Stressing that the court is the last resort to justice seekers, Law Minister Anisul Huq on Sunday called upon the newly-appointed judges to be careful about miscarriage of justice.
“It’s the responsibility of the judges to prevent crimes providing exemplary punishment to the culprits through exercising the law effectively without any prejudice,” he said.
Anisul Huq was addressing the inaugural ceremony of a basic training course for the newly-appointed assistant judges at the Judicial Administration Training Institute (Jati) in the city.
The minister said exemplary punishment may reverse crime trend among the criminals.
“The judges can also play a role in making the society crime free through justice to the justice-seekers,” he said, adding that the judges should be careful about inordinate delay in delivering justice and keep in mind the best use of time to avoid public harassment and their financial burden due to unwarranted delay.
People do not come to the court until they have any option, and the court is the last resort to the justice seekers, said Anisul Huq.
The Law Minister informed that the government has taken an initiative to include the legal concept of plea-bargaining to reduce the long-pending huge backlog of criminal cases across the country.
Jati Director General Justice Khandaker Musa Khaled presided over the inaugural function.
Forty newly-appointed assistant judges are participating in the two-month long training programme.
Meanwhile, the Law Minister in a press conference at the Jatiya Press Club said there are currently 24 lakh cases pending with magistrate and district courts across the country.
He said the government’s legal aid support programme will help reduce the backlog of cases gradually.
Though the Legal Aid Service Act was enacted in 2000, the enforcement of the law started after Sheikh Hasina’s government had assumed power in 2009, he said.
The Law Ministry organised the press conference on the eve of the April 28 National Legal Aid Day.

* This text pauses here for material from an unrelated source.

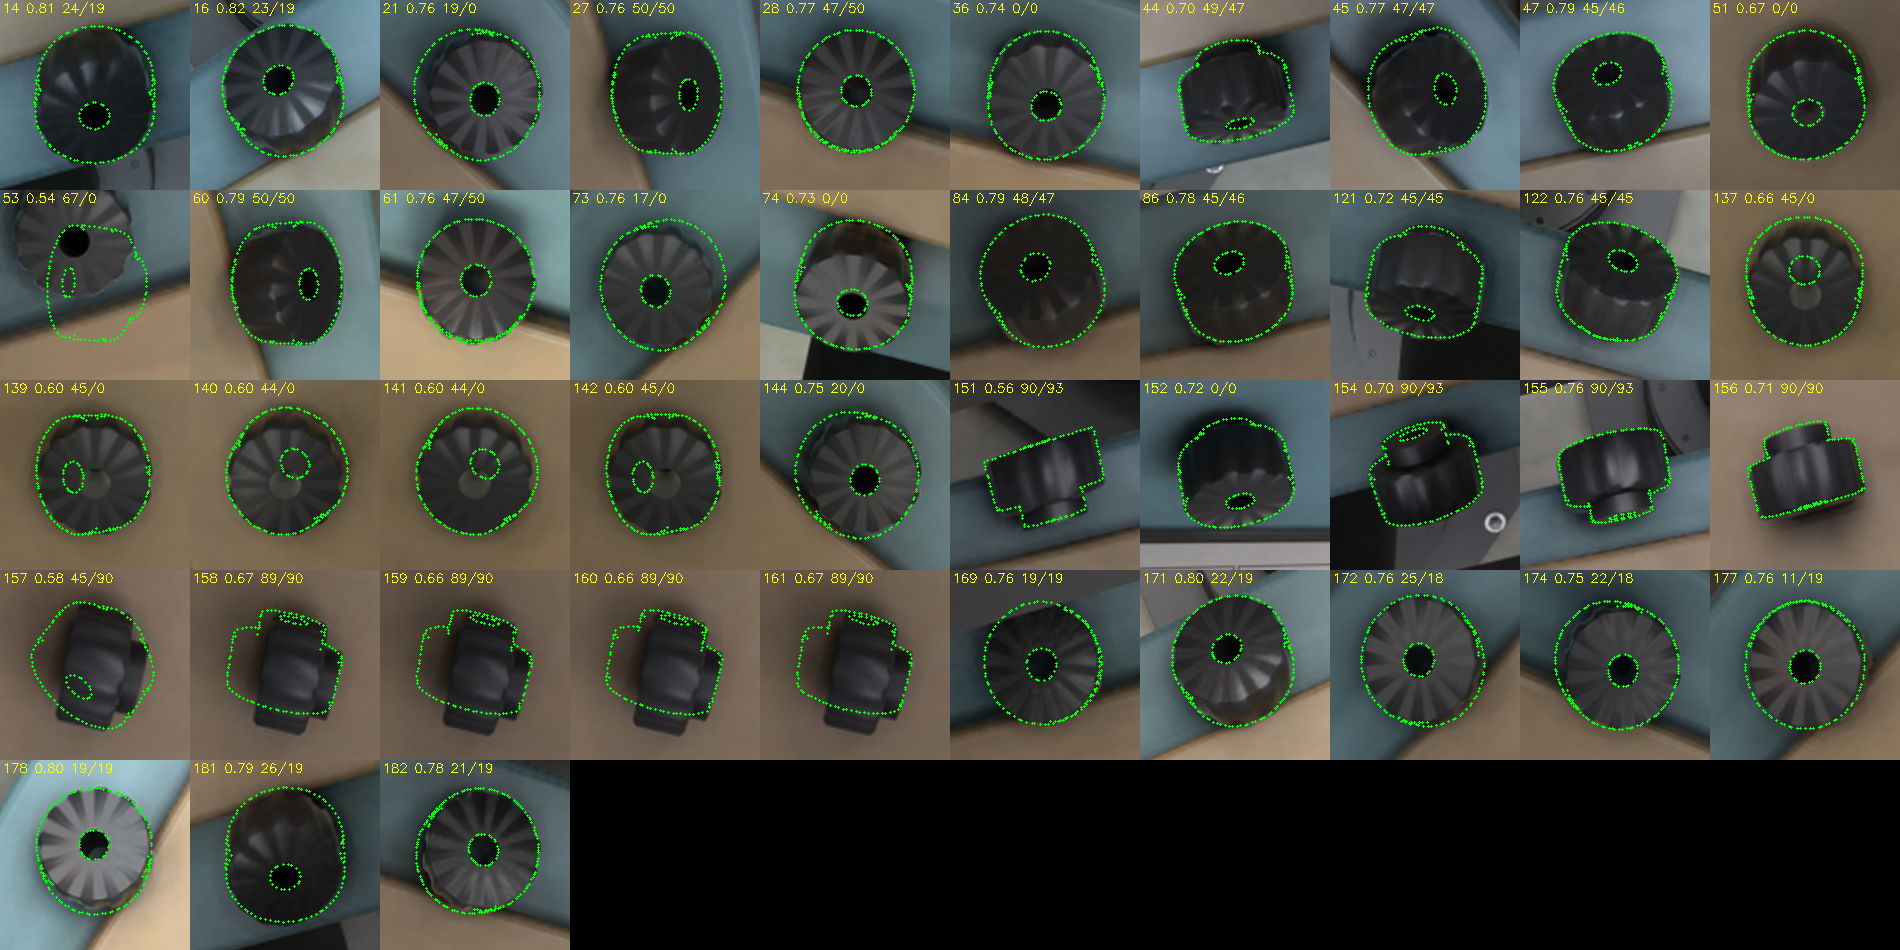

Secretary of the law and justice division Abu Saleh Sheikh Md Jahirul Haque was present.
The minister said the main aim of the day is to raise awareness among people about the government’s legal aid services alongside ensuring access of the poor and helpless people to justice.
He said a legal aid office was set up in every district judge’s court building throughout the country with a view to making the legal aid programmes successful.
Director of the National Legal Aid Service Organisation Syed Aminul Islam said some 68,000 people took the government’s legal aid services in five years from 2009 to 2013.
Of them, 33166 are women, 34500 men and 271 children, he added.
A total of 8159 civil and criminal cases have so far been disposed of, he said.